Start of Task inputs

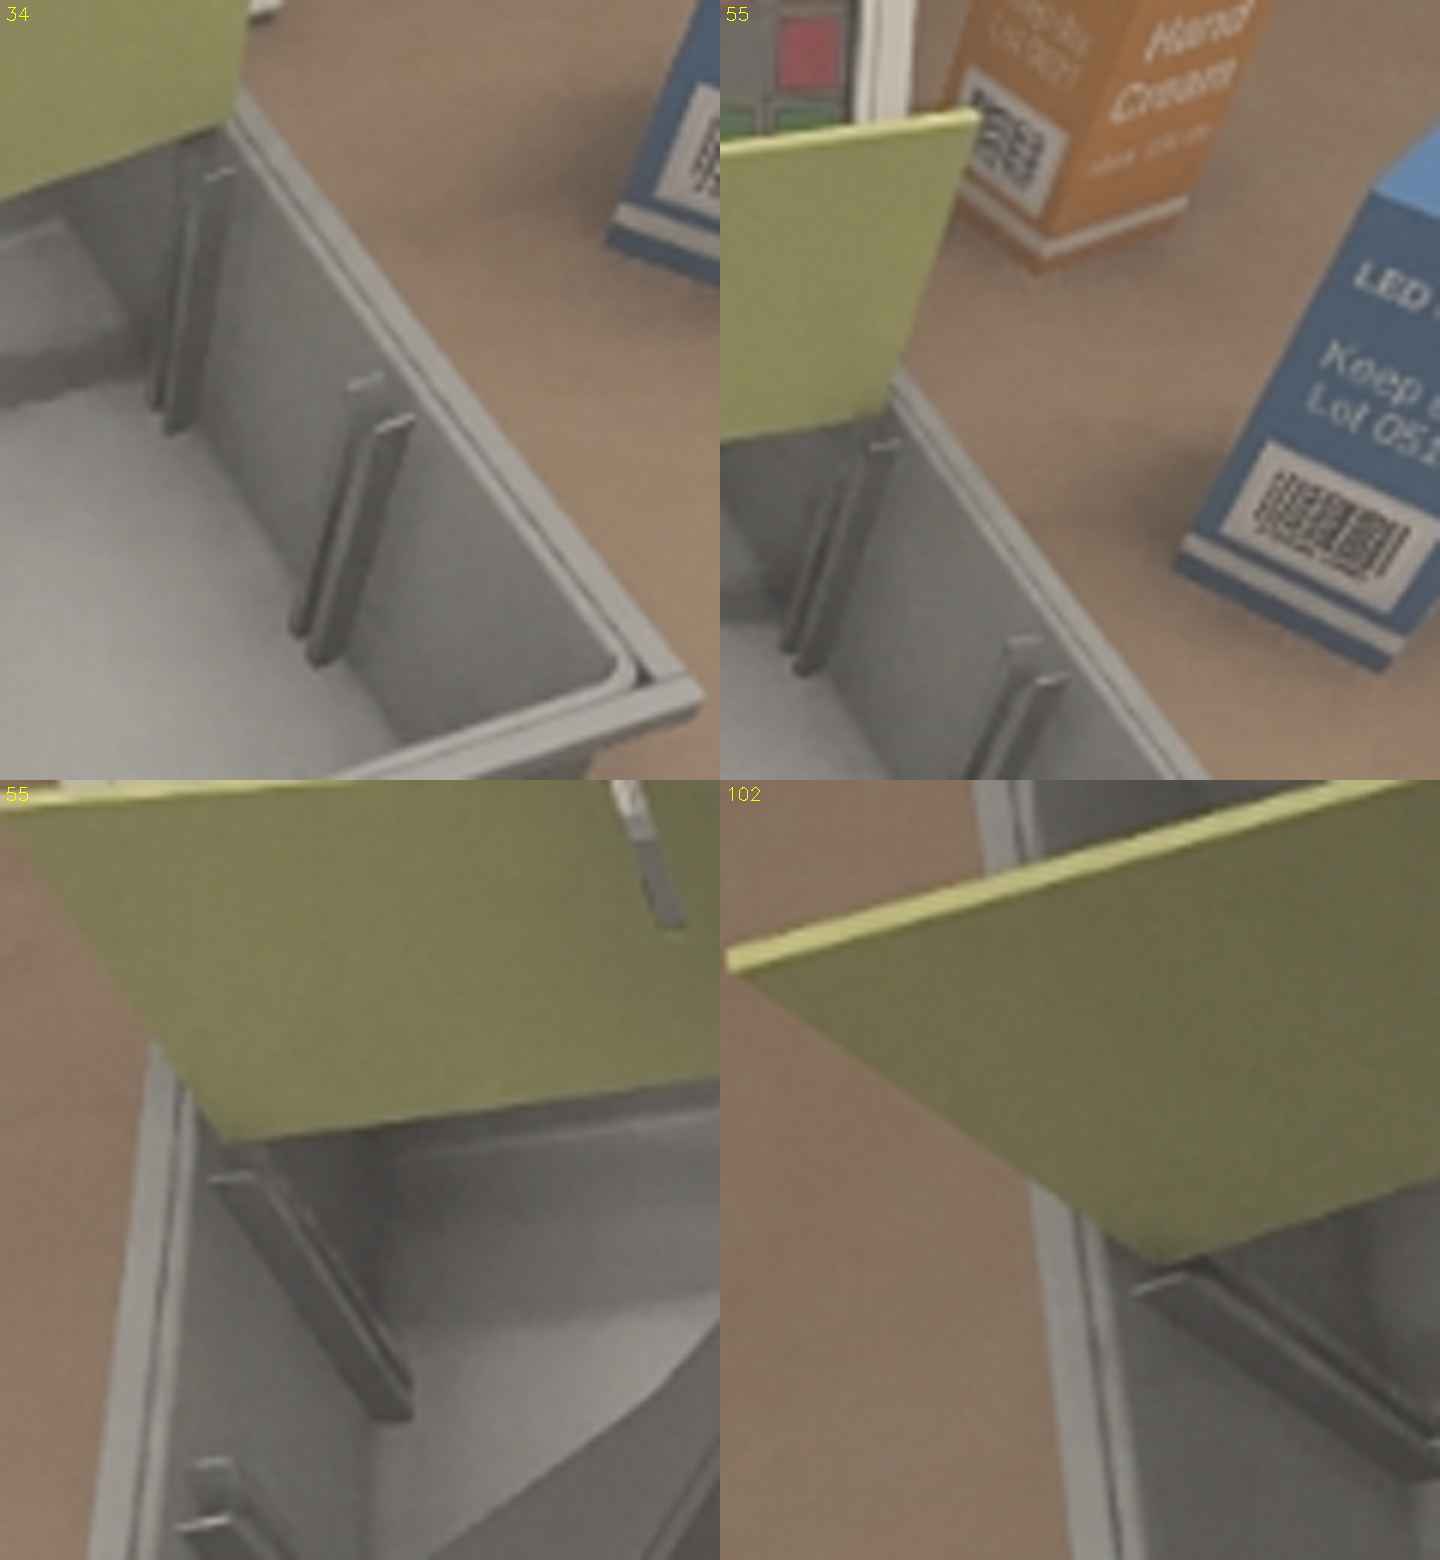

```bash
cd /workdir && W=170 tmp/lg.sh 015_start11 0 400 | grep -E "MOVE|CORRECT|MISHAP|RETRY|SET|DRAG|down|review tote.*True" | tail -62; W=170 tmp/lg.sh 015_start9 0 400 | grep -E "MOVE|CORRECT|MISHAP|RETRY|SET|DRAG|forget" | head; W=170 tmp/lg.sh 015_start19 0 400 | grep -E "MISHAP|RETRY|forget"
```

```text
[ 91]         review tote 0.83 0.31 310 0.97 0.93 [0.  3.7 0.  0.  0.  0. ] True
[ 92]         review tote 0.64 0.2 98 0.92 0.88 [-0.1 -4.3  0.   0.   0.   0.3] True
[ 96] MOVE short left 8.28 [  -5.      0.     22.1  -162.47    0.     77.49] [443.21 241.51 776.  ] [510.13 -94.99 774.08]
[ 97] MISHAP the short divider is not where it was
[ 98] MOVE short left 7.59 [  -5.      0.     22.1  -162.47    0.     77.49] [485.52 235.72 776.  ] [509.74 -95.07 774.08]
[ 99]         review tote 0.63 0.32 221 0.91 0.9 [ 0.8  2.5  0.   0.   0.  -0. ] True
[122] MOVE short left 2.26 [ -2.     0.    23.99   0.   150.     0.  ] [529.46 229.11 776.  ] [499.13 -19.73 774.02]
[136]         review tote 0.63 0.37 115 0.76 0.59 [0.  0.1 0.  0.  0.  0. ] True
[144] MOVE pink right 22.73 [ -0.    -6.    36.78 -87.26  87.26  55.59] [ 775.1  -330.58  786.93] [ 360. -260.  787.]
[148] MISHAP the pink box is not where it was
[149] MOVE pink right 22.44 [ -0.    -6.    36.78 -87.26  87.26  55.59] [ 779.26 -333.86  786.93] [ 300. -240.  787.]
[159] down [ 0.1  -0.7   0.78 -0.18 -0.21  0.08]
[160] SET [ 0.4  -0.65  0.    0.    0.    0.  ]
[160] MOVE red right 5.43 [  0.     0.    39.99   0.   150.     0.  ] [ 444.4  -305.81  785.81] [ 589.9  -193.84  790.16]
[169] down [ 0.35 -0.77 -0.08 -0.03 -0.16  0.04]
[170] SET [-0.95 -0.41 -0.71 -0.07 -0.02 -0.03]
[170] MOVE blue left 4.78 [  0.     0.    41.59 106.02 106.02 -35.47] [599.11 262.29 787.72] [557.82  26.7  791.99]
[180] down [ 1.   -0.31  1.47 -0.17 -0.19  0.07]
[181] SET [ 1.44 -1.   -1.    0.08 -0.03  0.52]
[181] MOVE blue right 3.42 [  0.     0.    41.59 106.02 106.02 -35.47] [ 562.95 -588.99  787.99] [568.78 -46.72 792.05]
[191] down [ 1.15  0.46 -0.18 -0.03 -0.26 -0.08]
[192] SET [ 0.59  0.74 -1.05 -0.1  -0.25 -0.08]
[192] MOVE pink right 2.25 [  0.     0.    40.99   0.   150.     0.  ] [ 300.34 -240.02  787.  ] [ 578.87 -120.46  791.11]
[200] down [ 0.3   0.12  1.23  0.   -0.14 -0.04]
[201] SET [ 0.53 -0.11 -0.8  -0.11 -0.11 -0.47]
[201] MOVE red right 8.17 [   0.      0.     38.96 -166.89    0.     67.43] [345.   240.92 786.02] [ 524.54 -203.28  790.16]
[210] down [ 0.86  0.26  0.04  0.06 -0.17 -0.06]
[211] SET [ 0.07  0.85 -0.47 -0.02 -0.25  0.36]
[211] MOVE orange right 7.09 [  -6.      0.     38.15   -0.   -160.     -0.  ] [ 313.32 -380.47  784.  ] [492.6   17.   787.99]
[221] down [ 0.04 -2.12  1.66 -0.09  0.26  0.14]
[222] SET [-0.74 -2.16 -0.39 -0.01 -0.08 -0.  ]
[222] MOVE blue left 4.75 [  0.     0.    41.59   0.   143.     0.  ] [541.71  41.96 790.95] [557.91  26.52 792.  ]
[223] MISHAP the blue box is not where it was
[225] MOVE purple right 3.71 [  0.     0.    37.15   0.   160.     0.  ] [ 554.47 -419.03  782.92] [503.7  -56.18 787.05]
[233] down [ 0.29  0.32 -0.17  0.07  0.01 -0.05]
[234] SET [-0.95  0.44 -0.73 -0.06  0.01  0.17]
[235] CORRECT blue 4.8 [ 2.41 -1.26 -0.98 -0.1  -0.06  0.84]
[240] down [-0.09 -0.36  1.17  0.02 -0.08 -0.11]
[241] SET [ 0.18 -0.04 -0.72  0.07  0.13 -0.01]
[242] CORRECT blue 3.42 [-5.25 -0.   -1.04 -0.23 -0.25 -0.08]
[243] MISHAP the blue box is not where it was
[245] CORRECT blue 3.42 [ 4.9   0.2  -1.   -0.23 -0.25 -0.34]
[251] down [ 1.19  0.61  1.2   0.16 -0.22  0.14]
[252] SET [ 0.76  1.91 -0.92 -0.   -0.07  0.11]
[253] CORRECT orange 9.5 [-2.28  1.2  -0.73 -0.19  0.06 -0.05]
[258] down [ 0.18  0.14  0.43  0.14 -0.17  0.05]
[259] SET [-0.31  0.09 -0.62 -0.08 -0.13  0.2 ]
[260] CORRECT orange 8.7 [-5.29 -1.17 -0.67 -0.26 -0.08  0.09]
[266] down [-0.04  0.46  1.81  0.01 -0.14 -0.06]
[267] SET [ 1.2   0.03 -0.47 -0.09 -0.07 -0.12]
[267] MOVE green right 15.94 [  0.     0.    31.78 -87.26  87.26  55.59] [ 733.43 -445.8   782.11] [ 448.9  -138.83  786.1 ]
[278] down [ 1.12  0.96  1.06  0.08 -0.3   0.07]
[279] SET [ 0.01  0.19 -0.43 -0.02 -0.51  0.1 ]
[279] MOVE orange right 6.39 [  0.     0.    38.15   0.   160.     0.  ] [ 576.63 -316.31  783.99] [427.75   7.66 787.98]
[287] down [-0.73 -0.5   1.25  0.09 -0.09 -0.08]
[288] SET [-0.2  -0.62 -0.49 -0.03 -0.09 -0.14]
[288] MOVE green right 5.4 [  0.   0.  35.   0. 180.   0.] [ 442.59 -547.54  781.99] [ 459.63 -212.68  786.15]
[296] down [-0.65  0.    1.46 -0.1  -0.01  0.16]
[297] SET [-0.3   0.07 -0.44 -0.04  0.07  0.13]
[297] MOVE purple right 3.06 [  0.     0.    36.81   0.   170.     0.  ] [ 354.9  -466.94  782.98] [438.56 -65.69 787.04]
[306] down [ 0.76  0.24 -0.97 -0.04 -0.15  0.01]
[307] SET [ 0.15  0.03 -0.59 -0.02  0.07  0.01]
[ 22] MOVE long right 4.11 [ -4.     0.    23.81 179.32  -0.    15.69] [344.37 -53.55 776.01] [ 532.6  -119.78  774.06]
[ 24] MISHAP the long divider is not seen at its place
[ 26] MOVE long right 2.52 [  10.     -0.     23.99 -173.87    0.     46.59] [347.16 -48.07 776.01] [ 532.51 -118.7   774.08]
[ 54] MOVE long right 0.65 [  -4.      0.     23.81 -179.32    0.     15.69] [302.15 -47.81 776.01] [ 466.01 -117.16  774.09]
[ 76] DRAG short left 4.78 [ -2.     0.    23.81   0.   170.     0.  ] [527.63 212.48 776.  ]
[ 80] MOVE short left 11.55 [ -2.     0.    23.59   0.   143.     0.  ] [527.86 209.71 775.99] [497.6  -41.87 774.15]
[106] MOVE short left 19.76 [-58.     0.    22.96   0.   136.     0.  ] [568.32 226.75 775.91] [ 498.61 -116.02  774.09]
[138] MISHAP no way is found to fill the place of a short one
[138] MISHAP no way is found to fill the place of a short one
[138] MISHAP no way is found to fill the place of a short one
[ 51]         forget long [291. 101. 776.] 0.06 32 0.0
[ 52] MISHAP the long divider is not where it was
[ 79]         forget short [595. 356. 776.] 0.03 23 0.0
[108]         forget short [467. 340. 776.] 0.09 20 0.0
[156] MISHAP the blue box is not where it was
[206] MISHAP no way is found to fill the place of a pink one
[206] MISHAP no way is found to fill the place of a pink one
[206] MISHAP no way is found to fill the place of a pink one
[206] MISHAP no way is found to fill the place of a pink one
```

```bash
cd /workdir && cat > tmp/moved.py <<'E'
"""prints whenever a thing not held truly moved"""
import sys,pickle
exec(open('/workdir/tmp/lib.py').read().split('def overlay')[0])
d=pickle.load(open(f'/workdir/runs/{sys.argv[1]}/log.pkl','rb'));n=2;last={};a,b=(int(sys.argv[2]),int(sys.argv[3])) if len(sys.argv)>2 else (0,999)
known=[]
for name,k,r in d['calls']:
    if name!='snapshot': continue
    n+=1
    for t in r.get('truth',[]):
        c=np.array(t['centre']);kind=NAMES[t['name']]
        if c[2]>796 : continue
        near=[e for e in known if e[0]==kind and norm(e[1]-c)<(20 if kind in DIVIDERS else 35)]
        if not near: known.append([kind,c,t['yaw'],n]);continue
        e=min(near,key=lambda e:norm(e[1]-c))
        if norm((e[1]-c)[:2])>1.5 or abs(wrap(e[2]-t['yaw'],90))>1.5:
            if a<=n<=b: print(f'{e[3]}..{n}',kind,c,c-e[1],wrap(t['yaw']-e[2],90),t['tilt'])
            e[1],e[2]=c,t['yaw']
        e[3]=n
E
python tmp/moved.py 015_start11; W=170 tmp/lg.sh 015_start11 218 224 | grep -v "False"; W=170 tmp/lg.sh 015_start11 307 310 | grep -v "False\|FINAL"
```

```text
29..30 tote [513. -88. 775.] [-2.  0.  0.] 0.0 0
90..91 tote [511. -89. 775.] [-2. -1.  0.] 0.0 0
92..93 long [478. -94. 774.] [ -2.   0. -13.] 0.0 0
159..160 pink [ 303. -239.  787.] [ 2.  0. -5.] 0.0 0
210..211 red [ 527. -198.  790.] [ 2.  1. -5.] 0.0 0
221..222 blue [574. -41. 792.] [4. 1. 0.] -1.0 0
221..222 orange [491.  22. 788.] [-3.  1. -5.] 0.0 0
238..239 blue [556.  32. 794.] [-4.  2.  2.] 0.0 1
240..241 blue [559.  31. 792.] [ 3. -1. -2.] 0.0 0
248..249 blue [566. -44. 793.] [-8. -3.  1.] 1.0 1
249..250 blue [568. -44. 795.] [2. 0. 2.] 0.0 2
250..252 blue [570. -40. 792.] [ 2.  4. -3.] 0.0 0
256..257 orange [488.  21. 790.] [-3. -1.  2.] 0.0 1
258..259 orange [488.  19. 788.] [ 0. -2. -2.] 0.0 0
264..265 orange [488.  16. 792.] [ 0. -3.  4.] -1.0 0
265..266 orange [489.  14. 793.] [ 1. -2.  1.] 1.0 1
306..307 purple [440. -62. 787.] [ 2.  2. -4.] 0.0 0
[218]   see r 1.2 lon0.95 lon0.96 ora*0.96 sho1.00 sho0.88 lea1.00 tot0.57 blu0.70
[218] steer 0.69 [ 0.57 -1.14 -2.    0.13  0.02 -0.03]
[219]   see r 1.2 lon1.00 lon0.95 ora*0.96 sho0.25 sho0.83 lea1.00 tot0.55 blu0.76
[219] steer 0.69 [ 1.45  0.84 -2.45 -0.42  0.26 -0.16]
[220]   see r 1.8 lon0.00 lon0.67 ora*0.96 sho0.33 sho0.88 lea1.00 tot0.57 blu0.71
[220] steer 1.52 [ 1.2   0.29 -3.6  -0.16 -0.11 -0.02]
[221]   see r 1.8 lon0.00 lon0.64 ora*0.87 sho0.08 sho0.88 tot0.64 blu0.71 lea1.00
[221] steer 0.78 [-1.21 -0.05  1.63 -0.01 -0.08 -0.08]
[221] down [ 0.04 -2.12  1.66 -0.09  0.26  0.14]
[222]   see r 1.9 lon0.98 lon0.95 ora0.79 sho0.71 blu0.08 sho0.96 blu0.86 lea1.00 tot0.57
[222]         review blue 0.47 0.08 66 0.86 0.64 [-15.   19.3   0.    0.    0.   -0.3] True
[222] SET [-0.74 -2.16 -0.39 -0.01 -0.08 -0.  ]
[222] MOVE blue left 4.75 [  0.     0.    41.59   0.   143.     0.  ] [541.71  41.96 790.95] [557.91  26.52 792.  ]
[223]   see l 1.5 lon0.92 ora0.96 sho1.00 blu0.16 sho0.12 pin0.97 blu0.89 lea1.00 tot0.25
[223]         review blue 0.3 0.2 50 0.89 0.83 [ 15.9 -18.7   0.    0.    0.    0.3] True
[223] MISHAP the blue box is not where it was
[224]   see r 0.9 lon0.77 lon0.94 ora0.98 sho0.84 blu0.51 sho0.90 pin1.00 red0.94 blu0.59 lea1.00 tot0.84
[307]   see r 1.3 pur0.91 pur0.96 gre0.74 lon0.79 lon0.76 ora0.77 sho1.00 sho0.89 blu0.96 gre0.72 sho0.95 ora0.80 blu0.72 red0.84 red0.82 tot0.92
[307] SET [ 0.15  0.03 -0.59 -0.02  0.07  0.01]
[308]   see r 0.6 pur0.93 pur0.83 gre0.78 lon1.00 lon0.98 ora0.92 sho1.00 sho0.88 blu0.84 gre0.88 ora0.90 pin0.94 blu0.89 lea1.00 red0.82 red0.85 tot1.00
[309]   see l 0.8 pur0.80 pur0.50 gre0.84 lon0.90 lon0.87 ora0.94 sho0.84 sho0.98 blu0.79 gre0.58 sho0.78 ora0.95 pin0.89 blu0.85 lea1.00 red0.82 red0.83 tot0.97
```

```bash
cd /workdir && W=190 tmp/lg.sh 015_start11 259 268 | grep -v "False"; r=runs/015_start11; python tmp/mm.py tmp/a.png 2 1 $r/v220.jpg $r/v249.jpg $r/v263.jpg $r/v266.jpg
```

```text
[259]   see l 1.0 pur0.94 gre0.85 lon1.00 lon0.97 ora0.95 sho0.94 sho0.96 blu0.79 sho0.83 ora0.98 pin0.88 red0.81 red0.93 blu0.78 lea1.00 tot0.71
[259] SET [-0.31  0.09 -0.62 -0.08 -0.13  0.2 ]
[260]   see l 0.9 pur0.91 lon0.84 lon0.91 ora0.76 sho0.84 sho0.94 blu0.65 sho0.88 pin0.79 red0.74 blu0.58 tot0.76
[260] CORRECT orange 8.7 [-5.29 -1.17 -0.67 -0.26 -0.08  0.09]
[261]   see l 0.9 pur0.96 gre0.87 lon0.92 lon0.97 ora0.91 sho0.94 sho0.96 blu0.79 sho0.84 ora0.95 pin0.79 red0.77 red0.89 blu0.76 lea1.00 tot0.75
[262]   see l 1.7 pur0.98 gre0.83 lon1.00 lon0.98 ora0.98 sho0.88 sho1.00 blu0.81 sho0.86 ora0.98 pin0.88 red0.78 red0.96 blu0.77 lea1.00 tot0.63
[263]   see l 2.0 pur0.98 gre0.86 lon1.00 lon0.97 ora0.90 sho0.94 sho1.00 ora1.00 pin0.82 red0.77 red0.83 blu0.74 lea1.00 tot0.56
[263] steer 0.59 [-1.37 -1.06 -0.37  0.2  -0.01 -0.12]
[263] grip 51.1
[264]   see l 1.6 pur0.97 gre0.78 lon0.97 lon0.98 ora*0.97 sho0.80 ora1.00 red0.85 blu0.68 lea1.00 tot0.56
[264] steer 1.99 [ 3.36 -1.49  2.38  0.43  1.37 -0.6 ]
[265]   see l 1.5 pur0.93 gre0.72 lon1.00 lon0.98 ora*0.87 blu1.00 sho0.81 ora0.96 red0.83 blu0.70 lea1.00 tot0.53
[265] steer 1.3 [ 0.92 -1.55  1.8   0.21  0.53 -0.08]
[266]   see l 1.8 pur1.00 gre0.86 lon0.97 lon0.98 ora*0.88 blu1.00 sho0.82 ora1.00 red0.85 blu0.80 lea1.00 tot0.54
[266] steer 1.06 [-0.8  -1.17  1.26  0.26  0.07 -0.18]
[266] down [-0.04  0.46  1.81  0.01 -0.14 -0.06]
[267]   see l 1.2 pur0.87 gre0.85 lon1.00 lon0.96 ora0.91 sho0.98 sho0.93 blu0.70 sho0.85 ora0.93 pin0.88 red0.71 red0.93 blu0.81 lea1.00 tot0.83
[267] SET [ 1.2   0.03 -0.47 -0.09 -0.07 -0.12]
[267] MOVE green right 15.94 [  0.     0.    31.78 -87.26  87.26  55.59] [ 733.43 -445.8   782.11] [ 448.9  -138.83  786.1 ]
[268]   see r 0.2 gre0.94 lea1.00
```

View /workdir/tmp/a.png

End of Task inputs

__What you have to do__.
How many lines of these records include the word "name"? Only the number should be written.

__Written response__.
3